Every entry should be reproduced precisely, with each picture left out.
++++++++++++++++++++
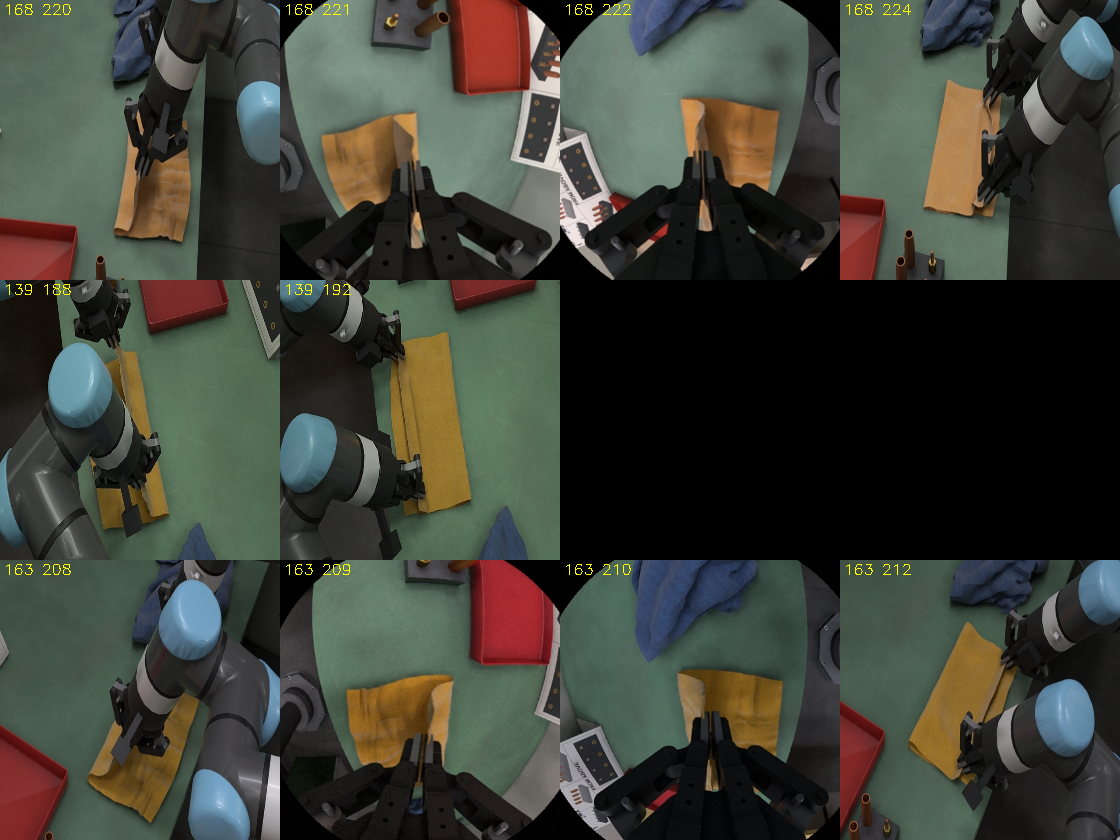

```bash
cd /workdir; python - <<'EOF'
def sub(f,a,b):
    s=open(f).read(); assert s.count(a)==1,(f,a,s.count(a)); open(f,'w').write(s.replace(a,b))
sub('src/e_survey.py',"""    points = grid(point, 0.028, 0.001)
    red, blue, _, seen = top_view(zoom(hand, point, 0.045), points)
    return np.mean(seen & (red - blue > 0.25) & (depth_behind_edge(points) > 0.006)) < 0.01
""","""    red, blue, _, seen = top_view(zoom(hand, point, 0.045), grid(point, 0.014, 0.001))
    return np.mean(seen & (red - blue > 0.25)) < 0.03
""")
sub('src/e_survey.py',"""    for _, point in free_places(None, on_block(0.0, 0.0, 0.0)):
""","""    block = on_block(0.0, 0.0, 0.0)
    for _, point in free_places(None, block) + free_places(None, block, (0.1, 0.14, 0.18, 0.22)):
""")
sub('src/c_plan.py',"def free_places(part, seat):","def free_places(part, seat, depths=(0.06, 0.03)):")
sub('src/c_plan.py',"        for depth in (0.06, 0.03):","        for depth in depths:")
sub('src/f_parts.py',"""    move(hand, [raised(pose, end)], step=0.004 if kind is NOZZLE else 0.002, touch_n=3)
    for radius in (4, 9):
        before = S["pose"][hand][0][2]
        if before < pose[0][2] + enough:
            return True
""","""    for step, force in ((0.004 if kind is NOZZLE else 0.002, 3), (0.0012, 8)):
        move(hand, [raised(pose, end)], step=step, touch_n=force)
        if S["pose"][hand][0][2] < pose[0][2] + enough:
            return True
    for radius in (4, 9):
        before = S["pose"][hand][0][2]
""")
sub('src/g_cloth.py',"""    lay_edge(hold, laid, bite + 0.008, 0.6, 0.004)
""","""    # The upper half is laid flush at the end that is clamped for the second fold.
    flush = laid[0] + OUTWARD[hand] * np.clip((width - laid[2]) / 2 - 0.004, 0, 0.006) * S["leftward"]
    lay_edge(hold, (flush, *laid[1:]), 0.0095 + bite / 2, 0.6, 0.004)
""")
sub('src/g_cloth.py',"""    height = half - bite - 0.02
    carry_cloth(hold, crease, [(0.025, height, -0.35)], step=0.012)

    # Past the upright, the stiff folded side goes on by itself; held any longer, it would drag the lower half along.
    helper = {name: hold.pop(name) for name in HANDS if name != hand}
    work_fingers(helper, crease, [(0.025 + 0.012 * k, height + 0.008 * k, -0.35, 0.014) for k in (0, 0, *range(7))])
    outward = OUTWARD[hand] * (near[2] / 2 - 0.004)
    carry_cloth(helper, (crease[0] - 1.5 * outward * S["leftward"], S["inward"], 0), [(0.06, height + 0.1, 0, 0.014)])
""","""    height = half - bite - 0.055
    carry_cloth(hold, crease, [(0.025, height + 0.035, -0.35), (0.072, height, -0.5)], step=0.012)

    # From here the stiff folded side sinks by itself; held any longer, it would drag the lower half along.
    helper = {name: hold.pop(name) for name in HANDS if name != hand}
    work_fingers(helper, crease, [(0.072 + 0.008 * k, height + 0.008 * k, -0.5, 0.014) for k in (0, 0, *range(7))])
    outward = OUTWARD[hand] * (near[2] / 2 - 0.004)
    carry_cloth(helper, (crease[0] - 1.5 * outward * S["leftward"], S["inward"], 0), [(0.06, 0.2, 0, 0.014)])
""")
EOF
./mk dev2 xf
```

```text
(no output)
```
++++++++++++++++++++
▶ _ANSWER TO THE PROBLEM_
```bash
cd /workdir; python - <<'EOF'
def sub(f,a,b):
    s=open(f).read(); assert s.count(a)==1,(f,a,s.count(a)); open(f,'w').write(s.replace(a,b))
sub('src/e_survey.py',"""    points = grid(point, 0.028, 0.001)
    red, blue, _, seen = top_view(zoom(hand, point, 0.045), points)
    return np.mean(seen & (red - blue > 0.25) & (depth_behind_edge(points) > 0.006)) < 0.01
""","""    red, blue, _, seen = top_view(zoom(hand, point, 0.045), grid(point, 0.014, 0.001))
    return np.mean(seen & (red - blue > 0.25)) < 0.03
""")
sub('src/e_survey.py',"""    for _, point in free_places(None, on_block(0.0, 0.0, 0.0)):
""","""    block = on_block(0.0, 0.0, 0.0)
    for _, point in free_places(None, block) + free_places(None, block, (0.1, 0.14, 0.18, 0.22)):
""")
sub('src/c_plan.py',"def free_places(part, seat):","def free_places(part, seat, depths=(0.06, 0.03)):")
sub('src/c_plan.py',"        for depth in (0.06, 0.03):","        for depth in depths:")
sub('src/f_parts.py',"""    move(hand, [raised(pose, end)], step=0.004 if kind is NOZZLE else 0.002, touch_n=3)
    for radius in (4, 9):
        before = S["pose"][hand][0][2]
        if before < pose[0][2] + enough:
            return True
""","""    for step, force in ((0.004 if kind is NOZZLE else 0.002, 3), (0.0012, 8)):
        move(hand, [raised(pose, end)], step=step, touch_n=force)
        if S["pose"][hand][0][2] < pose[0][2] + enough:
            return True
    for radius in (4, 9):
        before = S["pose"][hand][0][2]
""")
sub('src/g_cloth.py',"""    lay_edge(hold, laid, bite + 0.008, 0.6, 0.004)
""","""    # The upper half is laid flush at the end that is clamped for the second fold.
    flush = laid[0] + OUTWARD[hand] * np.clip((width - laid[2]) / 2 - 0.004, 0, 0.006) * S["leftward"]
    lay_edge(hold, (flush, *laid[1:]), 0.0095 + bite / 2, 0.6, 0.004)
""")
sub('src/g_cloth.py',"""    height = half - bite - 0.02
    carry_cloth(hold, crease, [(0.025, height, -0.35)], step=0.012)

    # Past the upright, the stiff folded side goes on by itself; held any longer, it would drag the lower half along.
    helper = {name: hold.pop(name) for name in HANDS if name != hand}
    work_fingers(helper, crease, [(0.025 + 0.012 * k, height + 0.008 * k, -0.35, 0.014) for k in (0, 0, *range(7))])
    outward = OUTWARD[hand] * (near[2] / 2 - 0.004)
    carry_cloth(helper, (crease[0] - 1.5 * outward * S["leftward"], S["inward"], 0), [(0.06, height + 0.1, 0, 0.014)])
""","""    height = half - bite - 0.055
    carry_cloth(hold, crease, [(0.025, height + 0.035, -0.35), (0.072, height, -0.5)], step=0.012)

    # From here the stiff folded side sinks by itself; held any longer, it would drag the lower half along.
    helper = {name: hold.pop(name) for name in HANDS if name != hand}
    work_fingers(helper, crease, [(0.072 + 0.008 * k, height + 0.008 * k, -0.5, 0.014) for k in (0, 0, *range(7))])
    outward = OUTWARD[hand] * (near[2] / 2 - 0.004)
    carry_cloth(helper, (crease[0] - 1.5 * outward * S["leftward"], S["inward"], 0), [(0.06, 0.2, 0, 0.014)])
""")
EOF
./mk dev2 xf
```

```text
(no output)
```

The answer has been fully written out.